Attention: Every year, three in five businesses suffer from what is known as Leaky Funnel Syndrome (LFS). If you or a loved one have been affected by this sales and marketing illness, your content marketing strategy may be in need of immediate treatment.

Ok, so that statistic is bogus, but the lead generation challenge is anything but! Last week, Jeanne Hopkins led a lively webinar called Inbound Marketing 101: An Easier, Cheaper and More Effective Guide to Marketing. During the panel discussion, Jeanne addressed common MSP concerns about marketing, stressing that it is not as easy as it looks and providing a deeper understanding on how you can create meaningful content for people in all stages of the new buyer's journey. What is this new buyer behavior and how can you align your sales and marketing funnel around it so that the right leads close in to clients and don't leak out? 

As a content marketer, I recognize that people in my line of work often underestimate the amount of time and resources that are needed to sustain an effective content marketing strategy. For most of you that come from a purely technical background, marketing in any form is uncharted territory and it makes more sense to invest your already limited time and staff in service-related areas of your business. I totally get that! But too often, I also have seen MSPs jump to the conclusion that marketing doesn't work for their business. They either tried to get it off the ground to no avail or didn't even know where to begin and decided to call it quits.

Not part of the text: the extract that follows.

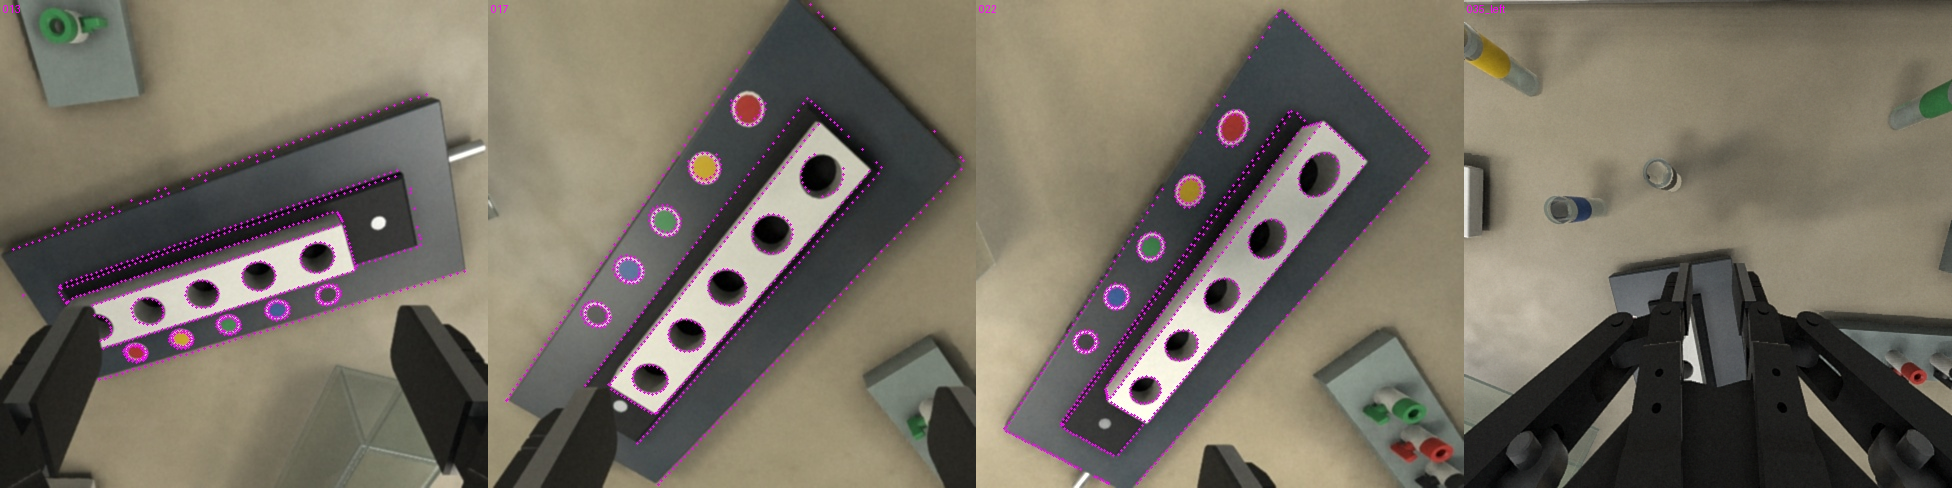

Rather than abandoning your marketing activities altogether, however, you need to learn how to market smarter, not harder. And in order to do that, you must know how to generate workable leads that can be qualified and guided down the sales and marketing funnel, until they eventually close into clients. Have you ever experienced leaks in your funnel and lost a viable lead or prospect that had a high likelihood of closing, but not known why? Do you know how to determine which leads are closer to a purchasing decision than others and how to use content marketing to push them over the threshold? If you're struggling to yield any return on your marketing spend, it's time to rethink your approach. Let's start by first examining the new buyer's journey. 

Understanding the New Buyer's Journey and Getting on an SMB's Radar

Content is a critical component of any solid sales and marketing funnel strategy, as is understanding the way people shop for goods and services today. After all, how can you sell your managed IT services, if you don't know how your ideal prospects make their purchasing decisions and what information they look for when evaluating providers? 

Gone are the days when a business need only place an ad in the Yellow Pages to get found. Buyer behavior has been transformed by the advent of the Internet and explosion of new communication mediums, like social media and online review sites. According to Salesforce, it takes roughly six to eight touches to generate a viable sales lead. As a result, consistent and frequent online visibility and engagement is now more important than ever before. During our recent webinar, available for download below, Jeanne announced that there's been a paradigm shift: Now, Google is your new business card. If you're not acutely aware of all of the various ways leads interact with your brand online, you risk losing them for good. Again, this is that funnel leak you want to avoid.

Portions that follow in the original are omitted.